No, they explicity said to use 0.5 / sqrt(n) for all confidence intervals for the proportion. Actually, more precisely, they cicuitously said use sqrt(P_u (1-P_u) / n), where P_u is the population proportion, and set P_u = 0.5 for a conservative estimate. I am familiar with the standard techniques for determining sample size; the book was not discussing this issue.
- For a population mean with a large sample size n, use S /
sqrt(n-1), where S is the sample standard deviation, as the standard
error with a normal distribution. I have always seen S / sqrt(n).
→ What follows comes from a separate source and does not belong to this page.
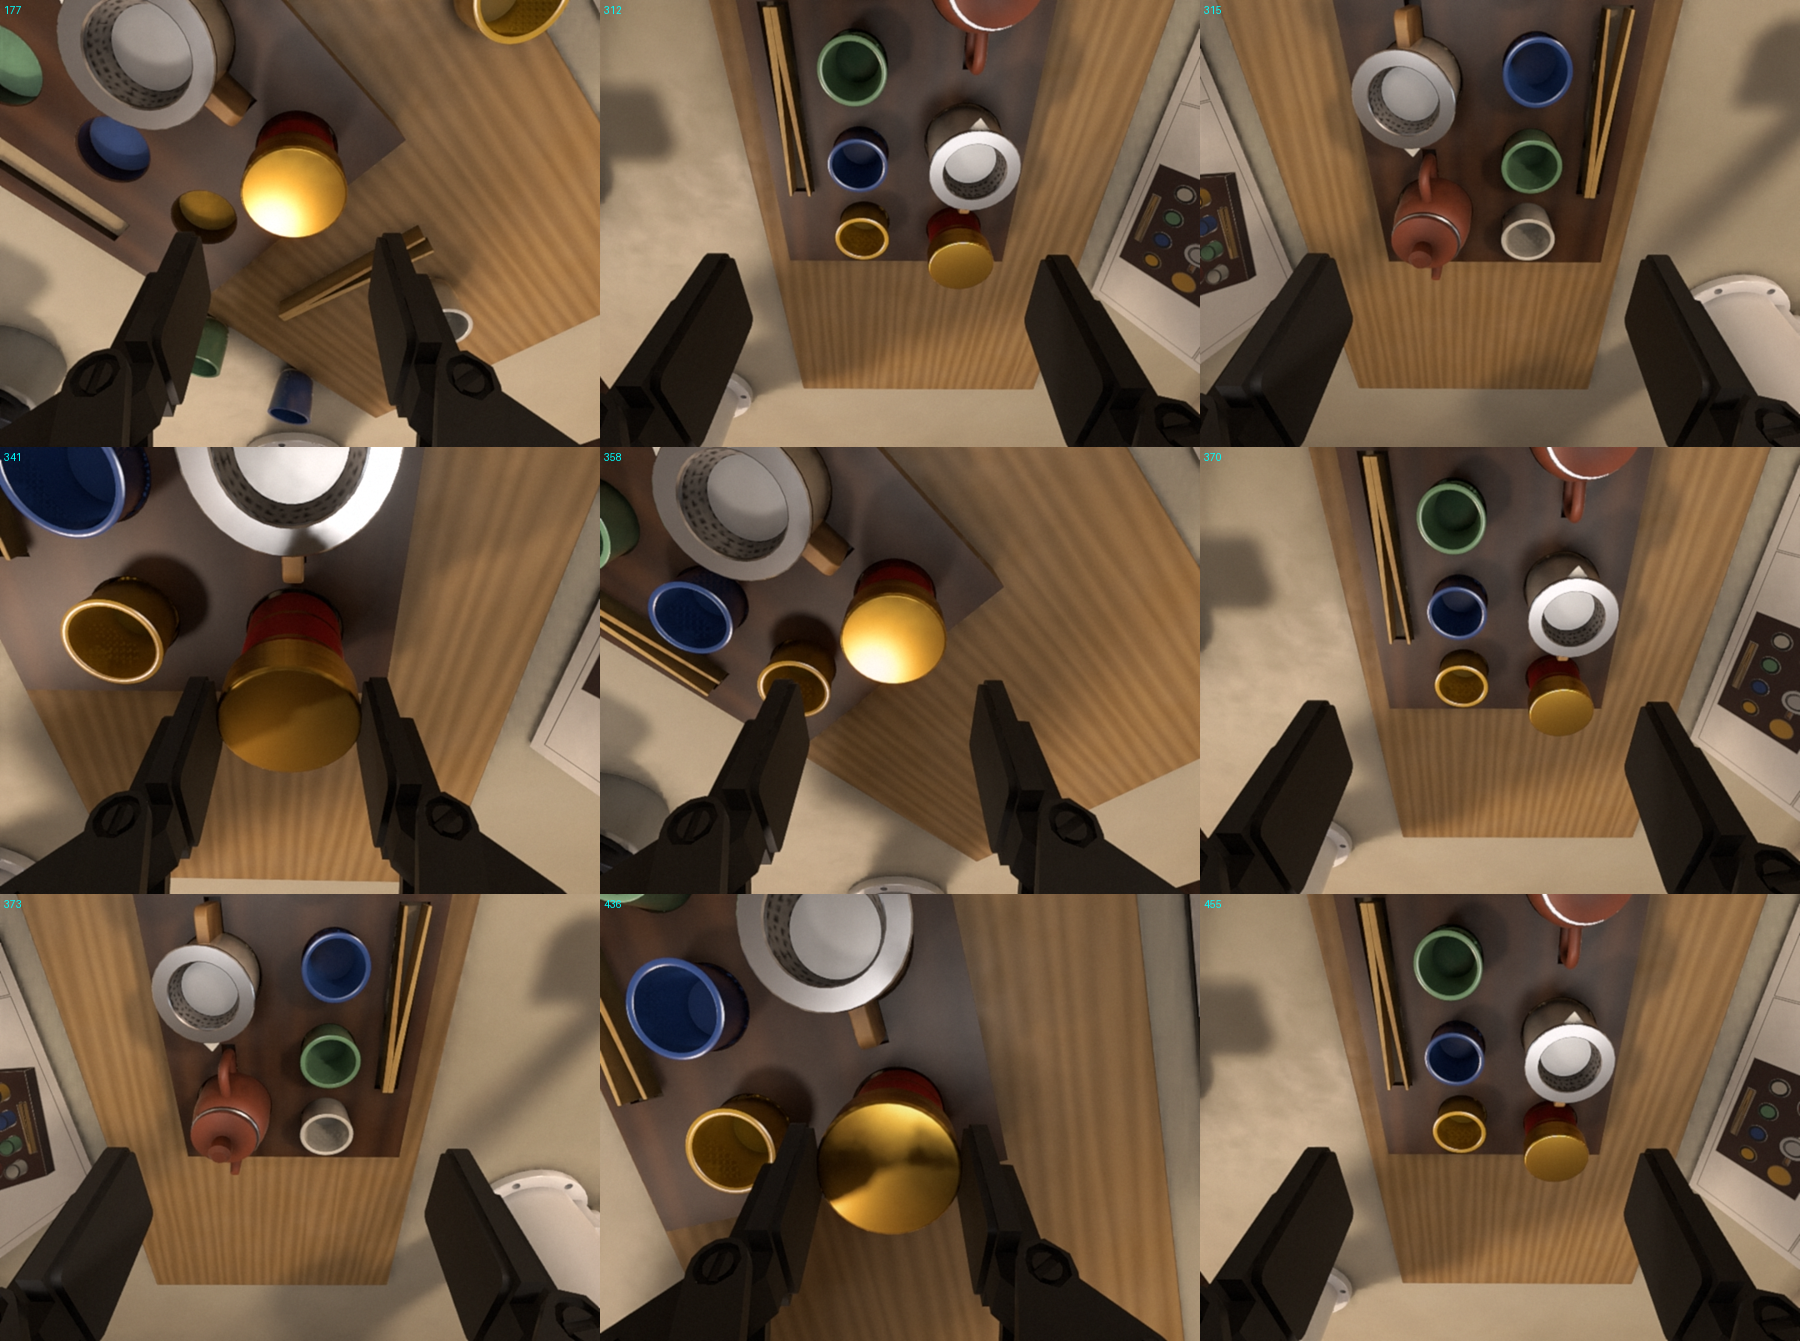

Personally, I always use S / sqrt(n) with the t distribution, since
computers can compute t for any degrees of freedom. (Oddly, though
the textbook discusses hypothesis testing with small samples, it does
not discuss confidence intervals with small samples.)
How did they define S^2? With n in the denominator?
Maybe the important part of that recommendation is supposed to be
the substitution of the normal for the t distribution.
S^2 was defined as usual, i.e., sum(i, (X_i - Xbar)^2) / (n-1). The part I am questioning here is using sqrt(n-1) in place ofr sqrt(n) for the denonmiator of the standard error. Again, I am very familiar with using normal in place of t for large sample sizes.
Have you seen these practices elsewhere? Are these conventions peculiar
to public policy?
Thanks for your response, RK, but you really didn't address my question.
--
Stephen J. Herschkorn sjherschko@xxxxxxxxxxxx
Math Tutor on the Internet and in Central New Jersey and Manhattan
.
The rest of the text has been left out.